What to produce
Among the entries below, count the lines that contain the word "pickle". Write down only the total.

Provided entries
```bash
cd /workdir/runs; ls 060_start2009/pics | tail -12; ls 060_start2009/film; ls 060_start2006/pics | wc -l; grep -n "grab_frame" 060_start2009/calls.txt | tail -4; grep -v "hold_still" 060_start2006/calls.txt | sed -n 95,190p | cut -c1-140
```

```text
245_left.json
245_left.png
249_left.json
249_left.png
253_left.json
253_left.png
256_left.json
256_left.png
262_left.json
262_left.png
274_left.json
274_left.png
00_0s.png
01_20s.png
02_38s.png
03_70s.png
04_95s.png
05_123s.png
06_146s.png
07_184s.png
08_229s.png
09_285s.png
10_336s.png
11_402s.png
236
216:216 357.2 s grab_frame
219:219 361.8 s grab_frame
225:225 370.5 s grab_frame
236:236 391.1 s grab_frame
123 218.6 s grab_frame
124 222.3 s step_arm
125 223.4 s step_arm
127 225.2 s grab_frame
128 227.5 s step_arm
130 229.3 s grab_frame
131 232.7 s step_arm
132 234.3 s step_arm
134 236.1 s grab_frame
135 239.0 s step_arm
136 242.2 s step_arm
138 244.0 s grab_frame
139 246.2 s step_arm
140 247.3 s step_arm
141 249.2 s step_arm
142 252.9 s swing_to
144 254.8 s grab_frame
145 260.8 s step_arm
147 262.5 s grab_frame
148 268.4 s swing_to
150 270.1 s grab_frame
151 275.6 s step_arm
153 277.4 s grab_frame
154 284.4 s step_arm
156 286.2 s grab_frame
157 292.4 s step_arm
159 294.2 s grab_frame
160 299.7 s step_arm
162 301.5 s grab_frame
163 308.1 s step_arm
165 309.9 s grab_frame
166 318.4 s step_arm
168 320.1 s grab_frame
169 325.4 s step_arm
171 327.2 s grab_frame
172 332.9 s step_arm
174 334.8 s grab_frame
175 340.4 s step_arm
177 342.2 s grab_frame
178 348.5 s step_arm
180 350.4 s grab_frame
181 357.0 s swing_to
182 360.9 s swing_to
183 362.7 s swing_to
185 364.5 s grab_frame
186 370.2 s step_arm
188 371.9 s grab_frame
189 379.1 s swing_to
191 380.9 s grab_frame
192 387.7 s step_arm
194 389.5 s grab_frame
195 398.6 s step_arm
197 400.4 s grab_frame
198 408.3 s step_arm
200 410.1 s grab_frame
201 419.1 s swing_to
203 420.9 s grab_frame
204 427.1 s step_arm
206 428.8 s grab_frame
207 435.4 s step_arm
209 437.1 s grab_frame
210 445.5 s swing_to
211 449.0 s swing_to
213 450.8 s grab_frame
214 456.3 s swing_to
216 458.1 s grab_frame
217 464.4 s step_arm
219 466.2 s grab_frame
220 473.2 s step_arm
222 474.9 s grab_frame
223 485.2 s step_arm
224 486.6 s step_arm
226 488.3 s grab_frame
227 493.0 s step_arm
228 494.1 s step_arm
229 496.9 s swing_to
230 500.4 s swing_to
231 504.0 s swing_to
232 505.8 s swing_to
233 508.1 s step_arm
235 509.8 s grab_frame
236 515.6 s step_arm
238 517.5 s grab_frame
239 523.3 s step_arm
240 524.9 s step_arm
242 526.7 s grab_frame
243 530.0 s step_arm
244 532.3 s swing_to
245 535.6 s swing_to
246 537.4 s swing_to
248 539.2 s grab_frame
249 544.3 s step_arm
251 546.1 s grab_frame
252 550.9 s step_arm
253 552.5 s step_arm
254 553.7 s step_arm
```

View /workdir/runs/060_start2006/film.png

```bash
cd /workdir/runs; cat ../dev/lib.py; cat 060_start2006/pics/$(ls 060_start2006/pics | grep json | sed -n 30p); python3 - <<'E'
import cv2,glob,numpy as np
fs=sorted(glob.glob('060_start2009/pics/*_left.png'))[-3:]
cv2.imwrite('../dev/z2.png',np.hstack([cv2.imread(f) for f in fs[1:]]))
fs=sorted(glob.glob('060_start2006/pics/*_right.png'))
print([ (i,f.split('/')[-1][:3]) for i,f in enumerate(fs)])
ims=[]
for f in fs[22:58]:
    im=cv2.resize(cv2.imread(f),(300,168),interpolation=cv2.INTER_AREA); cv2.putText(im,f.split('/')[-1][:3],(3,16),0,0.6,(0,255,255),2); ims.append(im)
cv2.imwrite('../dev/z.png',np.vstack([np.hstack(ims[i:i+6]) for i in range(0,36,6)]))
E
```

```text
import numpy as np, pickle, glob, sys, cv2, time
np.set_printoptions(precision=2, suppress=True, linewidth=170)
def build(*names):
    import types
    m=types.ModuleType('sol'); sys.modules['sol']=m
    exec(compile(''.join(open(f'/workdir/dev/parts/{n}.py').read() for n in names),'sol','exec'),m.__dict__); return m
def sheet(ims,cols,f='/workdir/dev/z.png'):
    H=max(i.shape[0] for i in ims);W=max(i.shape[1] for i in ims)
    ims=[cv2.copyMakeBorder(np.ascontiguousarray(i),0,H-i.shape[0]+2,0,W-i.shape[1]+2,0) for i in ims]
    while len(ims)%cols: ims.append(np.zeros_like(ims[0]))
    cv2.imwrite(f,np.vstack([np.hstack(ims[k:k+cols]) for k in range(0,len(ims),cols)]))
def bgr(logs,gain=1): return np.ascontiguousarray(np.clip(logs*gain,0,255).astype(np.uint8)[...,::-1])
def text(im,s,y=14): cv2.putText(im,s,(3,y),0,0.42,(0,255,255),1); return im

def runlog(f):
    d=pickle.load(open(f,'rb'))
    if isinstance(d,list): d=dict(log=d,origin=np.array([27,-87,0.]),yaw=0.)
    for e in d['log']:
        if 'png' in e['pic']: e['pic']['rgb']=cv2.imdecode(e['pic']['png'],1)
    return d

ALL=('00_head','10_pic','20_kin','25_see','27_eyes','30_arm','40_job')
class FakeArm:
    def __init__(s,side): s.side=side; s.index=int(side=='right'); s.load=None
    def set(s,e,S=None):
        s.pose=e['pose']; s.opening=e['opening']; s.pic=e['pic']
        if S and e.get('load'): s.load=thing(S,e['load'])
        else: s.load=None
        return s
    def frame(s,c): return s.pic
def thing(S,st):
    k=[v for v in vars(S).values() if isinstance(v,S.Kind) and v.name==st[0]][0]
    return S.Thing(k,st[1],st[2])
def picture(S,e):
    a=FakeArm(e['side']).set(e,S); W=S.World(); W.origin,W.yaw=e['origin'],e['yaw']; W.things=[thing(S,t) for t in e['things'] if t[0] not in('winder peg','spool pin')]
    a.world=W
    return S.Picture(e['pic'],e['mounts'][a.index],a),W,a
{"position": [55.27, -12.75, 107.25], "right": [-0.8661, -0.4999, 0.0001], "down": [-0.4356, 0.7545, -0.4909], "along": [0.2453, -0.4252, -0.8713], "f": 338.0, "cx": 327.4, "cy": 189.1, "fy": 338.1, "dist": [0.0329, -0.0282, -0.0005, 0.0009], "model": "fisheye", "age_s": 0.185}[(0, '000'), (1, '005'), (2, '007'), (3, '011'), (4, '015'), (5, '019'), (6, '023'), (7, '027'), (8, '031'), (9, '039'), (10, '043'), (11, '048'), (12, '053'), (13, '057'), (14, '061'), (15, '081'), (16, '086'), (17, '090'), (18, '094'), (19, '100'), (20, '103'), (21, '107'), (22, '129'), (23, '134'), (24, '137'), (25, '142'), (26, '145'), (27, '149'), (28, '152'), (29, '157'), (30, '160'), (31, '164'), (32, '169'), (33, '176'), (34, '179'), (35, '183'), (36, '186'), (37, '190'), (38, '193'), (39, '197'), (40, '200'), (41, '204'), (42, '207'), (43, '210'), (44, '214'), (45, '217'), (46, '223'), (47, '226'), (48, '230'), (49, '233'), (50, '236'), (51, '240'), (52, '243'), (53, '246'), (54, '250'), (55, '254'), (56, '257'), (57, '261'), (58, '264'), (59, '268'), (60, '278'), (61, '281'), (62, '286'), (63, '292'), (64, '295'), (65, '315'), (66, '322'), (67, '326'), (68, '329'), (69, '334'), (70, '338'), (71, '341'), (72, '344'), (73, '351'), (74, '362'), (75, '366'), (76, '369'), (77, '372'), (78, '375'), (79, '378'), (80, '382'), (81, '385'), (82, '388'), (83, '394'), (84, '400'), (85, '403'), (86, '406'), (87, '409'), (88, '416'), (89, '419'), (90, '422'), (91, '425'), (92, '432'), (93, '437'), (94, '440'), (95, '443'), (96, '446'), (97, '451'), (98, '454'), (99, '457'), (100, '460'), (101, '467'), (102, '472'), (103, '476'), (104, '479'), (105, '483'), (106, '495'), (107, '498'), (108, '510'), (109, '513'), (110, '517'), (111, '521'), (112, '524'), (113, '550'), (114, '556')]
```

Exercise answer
2